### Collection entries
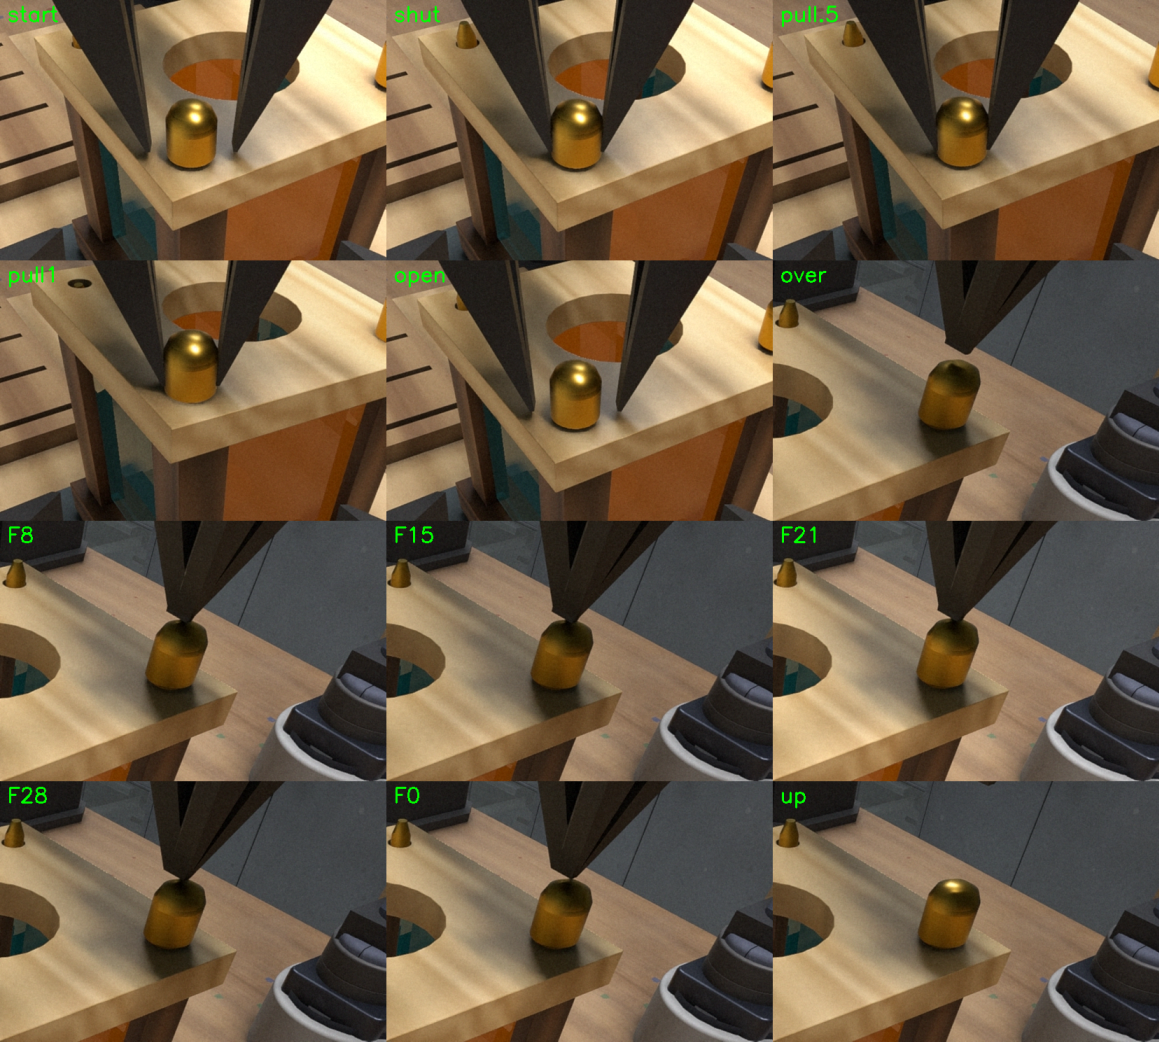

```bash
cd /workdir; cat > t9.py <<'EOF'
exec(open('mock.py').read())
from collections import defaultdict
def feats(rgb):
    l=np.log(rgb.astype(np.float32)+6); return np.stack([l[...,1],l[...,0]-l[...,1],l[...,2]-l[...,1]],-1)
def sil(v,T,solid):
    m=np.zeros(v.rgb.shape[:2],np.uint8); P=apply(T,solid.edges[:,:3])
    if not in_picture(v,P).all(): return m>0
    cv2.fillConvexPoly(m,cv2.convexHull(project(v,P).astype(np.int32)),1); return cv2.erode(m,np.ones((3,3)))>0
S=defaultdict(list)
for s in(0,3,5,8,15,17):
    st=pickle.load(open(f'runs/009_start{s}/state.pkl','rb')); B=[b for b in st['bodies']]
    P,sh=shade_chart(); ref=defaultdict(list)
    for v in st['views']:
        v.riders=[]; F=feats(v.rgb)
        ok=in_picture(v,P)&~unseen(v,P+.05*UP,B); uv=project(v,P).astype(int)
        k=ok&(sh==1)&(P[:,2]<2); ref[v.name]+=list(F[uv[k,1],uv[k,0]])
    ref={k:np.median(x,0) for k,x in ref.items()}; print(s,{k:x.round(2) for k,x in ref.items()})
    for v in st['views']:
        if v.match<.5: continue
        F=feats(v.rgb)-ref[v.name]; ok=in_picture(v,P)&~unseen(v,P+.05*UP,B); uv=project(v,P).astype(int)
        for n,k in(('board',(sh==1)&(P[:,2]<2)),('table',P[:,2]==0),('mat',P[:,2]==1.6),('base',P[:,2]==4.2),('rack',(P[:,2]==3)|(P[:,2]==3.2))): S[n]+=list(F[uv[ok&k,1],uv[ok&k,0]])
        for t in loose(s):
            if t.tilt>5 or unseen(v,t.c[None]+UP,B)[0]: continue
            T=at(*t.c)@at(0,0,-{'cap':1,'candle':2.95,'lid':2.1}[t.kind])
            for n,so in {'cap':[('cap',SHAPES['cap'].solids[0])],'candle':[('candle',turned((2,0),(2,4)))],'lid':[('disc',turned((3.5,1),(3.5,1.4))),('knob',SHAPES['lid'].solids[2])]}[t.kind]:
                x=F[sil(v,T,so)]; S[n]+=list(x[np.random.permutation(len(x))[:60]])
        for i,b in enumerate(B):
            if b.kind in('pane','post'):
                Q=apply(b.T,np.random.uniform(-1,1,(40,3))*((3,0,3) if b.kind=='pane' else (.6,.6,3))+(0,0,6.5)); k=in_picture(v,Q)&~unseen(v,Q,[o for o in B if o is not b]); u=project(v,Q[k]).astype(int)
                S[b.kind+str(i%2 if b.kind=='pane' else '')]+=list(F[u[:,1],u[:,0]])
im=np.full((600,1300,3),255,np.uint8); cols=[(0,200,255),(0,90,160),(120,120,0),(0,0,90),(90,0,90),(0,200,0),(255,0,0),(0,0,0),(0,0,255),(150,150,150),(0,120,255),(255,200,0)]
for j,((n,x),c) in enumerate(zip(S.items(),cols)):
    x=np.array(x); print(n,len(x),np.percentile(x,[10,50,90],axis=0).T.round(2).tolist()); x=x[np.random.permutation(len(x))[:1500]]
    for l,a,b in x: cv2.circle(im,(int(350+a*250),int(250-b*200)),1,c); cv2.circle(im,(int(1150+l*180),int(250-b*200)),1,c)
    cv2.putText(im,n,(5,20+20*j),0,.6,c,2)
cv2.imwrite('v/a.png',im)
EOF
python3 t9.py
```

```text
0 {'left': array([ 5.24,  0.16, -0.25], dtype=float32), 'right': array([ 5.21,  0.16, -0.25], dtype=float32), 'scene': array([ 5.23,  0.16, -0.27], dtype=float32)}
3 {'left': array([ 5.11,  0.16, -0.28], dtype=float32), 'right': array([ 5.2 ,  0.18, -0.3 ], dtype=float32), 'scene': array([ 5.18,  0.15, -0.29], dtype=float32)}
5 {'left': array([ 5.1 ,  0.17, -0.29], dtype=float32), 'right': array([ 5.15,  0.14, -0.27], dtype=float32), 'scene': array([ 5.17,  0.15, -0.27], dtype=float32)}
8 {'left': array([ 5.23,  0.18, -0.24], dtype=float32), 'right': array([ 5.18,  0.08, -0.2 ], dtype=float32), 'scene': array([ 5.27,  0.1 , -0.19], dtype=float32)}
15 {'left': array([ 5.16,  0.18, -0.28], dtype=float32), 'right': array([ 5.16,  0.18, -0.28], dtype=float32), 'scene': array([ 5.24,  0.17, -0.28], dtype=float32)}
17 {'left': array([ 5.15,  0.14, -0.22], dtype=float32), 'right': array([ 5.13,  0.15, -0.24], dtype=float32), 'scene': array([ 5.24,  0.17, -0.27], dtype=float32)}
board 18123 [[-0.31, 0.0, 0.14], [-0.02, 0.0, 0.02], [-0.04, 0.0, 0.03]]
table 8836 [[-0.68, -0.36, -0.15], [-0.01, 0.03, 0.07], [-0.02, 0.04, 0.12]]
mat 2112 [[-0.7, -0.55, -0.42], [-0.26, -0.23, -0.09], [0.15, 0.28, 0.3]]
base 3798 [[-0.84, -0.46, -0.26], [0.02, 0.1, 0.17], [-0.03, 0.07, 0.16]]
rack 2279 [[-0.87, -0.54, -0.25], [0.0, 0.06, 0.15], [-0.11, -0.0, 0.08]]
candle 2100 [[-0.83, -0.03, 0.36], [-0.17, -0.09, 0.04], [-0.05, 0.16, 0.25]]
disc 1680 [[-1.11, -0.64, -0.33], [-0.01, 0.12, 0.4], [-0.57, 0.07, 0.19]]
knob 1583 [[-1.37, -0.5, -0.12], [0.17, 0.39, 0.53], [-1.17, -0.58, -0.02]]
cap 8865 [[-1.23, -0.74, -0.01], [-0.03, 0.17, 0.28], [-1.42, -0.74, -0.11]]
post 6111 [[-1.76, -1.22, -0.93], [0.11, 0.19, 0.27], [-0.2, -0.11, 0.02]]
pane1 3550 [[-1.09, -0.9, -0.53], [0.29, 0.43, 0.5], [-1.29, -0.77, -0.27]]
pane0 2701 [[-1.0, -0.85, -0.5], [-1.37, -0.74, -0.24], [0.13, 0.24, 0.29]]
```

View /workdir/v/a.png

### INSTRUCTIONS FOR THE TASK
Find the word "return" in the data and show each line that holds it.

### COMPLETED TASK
    l=np.log(rgb.astype(np.float32)+6); return np.stack([l[...,1],l[...,0]-l[...,1],l[...,2]-l[...,1]],-1)
    if not in_picture(v,P).all(): return m>0
    cv2.fillConvexPoly(m,cv2.convexHull(project(v,P).astype(np.int32)),1); return cv2.erode(m,np.ones((3,3)))>0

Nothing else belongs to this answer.